Comprehensive and practical optimal delivery planning system for replacing liquefied petroleum gas cylinders

Abstract

In the daily operation of liquefied petroleum gas service, gas providers visit customers and replace cylinders if the gas is about to run out. The plans should both prevent gas shortages and realize the minimum working time. Existing research has two limitations: the absence of a comprehensive system and the difficulty of solving large-scale problems. In the former limitation, existing research tackled the partial problems of making plans for cylinder replacement, such as planning delivery routes given gas consumption forecast or determining the customers for visiting without obtaining the route.

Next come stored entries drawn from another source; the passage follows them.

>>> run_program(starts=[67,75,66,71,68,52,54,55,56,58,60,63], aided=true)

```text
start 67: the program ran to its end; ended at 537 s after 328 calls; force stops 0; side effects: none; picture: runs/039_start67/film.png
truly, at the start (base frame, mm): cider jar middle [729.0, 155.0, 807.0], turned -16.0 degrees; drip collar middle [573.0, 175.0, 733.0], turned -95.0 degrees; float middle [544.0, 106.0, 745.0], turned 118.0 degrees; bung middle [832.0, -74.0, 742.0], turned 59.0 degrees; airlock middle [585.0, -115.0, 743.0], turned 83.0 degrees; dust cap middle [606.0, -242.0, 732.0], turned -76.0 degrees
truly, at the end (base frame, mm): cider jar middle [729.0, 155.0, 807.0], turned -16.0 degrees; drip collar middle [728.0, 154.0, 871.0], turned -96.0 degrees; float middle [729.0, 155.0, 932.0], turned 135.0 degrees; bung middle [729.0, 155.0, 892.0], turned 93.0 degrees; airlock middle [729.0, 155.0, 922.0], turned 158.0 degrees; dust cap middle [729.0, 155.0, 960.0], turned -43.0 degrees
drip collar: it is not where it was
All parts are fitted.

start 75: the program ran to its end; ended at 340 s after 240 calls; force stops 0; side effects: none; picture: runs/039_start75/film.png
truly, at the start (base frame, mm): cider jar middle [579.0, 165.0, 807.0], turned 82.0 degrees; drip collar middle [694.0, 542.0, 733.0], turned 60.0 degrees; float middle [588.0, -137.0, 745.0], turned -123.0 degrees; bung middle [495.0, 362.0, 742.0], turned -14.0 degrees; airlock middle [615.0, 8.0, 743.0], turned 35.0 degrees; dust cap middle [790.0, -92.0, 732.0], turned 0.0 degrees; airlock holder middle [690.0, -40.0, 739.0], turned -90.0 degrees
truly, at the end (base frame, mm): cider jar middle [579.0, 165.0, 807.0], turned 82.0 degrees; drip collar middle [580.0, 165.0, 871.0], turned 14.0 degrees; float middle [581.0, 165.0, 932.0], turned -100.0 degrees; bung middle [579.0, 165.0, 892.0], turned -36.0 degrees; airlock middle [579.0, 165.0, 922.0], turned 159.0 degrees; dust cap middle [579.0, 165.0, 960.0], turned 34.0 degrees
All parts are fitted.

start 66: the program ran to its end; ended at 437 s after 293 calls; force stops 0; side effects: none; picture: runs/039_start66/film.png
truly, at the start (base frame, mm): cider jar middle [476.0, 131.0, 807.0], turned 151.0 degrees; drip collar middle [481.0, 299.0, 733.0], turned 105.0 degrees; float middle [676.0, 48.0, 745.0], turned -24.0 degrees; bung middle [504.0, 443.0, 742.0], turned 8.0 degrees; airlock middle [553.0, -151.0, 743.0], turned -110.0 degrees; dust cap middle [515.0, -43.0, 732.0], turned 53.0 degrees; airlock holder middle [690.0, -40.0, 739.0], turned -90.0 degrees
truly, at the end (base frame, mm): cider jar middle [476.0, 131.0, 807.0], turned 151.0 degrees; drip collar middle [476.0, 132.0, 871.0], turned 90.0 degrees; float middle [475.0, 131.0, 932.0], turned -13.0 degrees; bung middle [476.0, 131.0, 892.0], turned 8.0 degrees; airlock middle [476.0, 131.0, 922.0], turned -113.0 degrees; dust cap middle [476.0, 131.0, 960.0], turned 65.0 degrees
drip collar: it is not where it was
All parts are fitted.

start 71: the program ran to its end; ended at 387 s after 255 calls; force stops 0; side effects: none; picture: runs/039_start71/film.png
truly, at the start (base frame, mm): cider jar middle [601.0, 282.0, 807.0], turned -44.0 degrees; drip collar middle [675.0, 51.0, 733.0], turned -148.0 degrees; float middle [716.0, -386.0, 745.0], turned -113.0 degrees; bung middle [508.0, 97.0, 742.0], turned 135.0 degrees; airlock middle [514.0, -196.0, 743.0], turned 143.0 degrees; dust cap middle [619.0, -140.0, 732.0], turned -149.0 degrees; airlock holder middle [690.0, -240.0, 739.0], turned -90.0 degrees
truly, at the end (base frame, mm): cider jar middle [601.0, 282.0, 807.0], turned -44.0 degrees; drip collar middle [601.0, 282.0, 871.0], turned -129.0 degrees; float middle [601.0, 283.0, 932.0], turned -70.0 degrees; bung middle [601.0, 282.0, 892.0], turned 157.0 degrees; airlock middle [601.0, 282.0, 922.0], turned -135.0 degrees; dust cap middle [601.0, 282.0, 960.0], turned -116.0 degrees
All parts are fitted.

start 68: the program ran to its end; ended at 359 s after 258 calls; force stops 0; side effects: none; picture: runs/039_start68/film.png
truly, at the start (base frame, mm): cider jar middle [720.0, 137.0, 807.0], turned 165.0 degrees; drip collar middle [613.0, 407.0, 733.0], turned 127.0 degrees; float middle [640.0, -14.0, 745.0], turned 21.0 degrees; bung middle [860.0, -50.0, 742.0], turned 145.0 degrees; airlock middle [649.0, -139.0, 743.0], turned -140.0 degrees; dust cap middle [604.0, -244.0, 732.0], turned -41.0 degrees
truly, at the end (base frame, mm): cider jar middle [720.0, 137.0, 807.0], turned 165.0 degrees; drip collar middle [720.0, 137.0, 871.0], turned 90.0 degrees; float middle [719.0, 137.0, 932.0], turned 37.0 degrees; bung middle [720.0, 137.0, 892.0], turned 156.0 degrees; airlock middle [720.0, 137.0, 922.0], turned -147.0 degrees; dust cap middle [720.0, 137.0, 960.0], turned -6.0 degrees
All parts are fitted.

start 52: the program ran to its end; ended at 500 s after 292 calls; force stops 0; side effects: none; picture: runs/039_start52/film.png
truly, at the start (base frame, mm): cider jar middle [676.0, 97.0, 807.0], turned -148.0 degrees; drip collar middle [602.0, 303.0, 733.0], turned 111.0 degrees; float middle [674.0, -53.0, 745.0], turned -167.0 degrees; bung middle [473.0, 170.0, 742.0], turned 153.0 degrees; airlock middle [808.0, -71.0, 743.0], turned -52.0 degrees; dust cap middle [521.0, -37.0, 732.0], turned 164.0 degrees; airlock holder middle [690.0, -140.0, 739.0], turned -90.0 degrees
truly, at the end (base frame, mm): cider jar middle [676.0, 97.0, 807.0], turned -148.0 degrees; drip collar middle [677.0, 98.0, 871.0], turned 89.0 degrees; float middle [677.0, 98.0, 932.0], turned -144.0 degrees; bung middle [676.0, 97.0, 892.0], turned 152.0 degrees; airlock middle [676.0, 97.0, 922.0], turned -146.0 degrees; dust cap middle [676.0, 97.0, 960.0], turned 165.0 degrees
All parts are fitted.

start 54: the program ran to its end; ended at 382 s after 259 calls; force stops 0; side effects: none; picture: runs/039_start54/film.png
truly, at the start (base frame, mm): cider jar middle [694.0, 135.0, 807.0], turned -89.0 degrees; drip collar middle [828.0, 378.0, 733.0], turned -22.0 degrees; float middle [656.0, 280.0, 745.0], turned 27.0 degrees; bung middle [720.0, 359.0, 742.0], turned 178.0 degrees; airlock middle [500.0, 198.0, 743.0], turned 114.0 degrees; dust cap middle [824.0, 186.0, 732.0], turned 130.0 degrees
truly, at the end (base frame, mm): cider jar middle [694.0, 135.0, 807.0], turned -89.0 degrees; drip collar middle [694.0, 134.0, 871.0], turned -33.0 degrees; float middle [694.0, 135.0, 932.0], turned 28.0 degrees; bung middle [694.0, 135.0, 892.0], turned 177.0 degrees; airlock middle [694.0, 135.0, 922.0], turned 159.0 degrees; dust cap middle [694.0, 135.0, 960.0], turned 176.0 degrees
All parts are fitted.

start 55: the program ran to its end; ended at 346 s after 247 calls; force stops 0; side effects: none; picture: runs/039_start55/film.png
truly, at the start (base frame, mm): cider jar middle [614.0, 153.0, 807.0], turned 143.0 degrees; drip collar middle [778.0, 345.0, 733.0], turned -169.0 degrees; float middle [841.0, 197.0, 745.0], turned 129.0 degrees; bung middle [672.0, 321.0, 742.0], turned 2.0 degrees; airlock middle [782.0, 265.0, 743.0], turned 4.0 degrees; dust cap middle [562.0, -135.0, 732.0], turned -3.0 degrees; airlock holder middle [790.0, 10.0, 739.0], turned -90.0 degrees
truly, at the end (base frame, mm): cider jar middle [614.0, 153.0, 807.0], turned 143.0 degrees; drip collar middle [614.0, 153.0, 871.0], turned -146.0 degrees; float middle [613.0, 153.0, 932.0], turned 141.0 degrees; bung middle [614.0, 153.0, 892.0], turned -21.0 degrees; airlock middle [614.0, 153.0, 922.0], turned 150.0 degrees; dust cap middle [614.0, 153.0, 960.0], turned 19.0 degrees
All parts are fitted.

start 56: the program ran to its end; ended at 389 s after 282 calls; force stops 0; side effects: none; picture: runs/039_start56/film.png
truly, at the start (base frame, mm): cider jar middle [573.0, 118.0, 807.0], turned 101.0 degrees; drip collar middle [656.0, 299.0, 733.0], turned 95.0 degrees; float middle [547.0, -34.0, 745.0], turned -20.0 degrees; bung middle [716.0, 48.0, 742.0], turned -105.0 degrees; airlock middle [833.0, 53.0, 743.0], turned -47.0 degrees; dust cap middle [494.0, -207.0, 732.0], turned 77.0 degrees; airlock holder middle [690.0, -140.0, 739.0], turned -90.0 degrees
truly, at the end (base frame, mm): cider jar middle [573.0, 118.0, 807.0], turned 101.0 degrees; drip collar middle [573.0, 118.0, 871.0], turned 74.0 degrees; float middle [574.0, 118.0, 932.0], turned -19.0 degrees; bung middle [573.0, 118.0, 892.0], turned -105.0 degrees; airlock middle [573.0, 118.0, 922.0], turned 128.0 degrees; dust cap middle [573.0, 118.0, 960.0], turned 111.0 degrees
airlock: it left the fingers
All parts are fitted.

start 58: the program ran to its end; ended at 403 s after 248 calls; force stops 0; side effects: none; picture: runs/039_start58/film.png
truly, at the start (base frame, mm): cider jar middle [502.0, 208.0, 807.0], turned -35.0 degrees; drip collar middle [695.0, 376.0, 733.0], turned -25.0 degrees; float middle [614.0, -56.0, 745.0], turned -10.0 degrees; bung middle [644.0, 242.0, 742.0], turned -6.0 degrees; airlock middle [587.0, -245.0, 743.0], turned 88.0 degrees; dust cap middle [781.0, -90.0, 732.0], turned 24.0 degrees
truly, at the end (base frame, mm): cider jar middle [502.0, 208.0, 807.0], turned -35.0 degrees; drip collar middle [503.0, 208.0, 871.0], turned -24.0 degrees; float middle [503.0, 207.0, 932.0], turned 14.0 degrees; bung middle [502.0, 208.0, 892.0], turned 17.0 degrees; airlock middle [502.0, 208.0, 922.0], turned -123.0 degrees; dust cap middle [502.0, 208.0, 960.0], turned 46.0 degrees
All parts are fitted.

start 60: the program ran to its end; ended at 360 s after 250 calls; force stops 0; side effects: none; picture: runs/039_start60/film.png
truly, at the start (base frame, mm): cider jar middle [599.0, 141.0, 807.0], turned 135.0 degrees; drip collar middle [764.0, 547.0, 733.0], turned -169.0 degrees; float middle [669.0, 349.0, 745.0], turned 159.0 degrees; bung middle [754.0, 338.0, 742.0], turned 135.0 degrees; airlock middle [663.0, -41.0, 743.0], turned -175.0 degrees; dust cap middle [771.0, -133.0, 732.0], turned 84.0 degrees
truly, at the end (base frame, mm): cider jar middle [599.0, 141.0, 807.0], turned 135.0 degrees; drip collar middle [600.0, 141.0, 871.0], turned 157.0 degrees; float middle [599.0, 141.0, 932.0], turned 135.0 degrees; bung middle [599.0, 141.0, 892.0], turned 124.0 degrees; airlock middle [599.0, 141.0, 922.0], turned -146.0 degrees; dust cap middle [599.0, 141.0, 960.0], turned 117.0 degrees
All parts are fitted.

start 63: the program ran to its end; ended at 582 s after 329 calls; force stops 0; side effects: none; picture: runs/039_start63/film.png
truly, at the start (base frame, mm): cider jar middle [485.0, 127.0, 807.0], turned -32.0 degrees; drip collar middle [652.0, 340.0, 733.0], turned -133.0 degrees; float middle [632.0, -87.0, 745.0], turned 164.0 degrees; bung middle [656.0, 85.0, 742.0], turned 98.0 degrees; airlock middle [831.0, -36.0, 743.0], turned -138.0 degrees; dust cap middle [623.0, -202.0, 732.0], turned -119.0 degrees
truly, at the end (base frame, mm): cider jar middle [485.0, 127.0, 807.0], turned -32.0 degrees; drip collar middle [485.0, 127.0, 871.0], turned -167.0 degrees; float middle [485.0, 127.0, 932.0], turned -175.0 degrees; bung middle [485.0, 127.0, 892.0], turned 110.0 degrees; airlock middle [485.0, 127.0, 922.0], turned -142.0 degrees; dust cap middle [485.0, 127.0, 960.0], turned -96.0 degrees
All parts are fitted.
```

It does not consistently achieve gas shortage prevention and short working hours even when combining individual optimal methods. In the latter limitation, most existing studies have difficulty solving the problem within a reasonable time if there are many customers. This is because they simultaneously determined the customers for visiting and route planning by preparing binary variables representing customer-to-customer travel. In this study, we construct a comprehensive and practical system from gas consumption forecast to determine delivery routes for cylinder replacement with large-scale customers. To address these challenges, our method takes two steps: determining which customers to visit within several days and a single-day route. Moreover, we mitigate gas shortages among customers with poor forecast performance by considering the uncertainty of the gas consumption forecast. A field test involving over 1000 customers in Japan confirmed that the system is operationally viable and capable of preventing gas shortages and realizing short working time.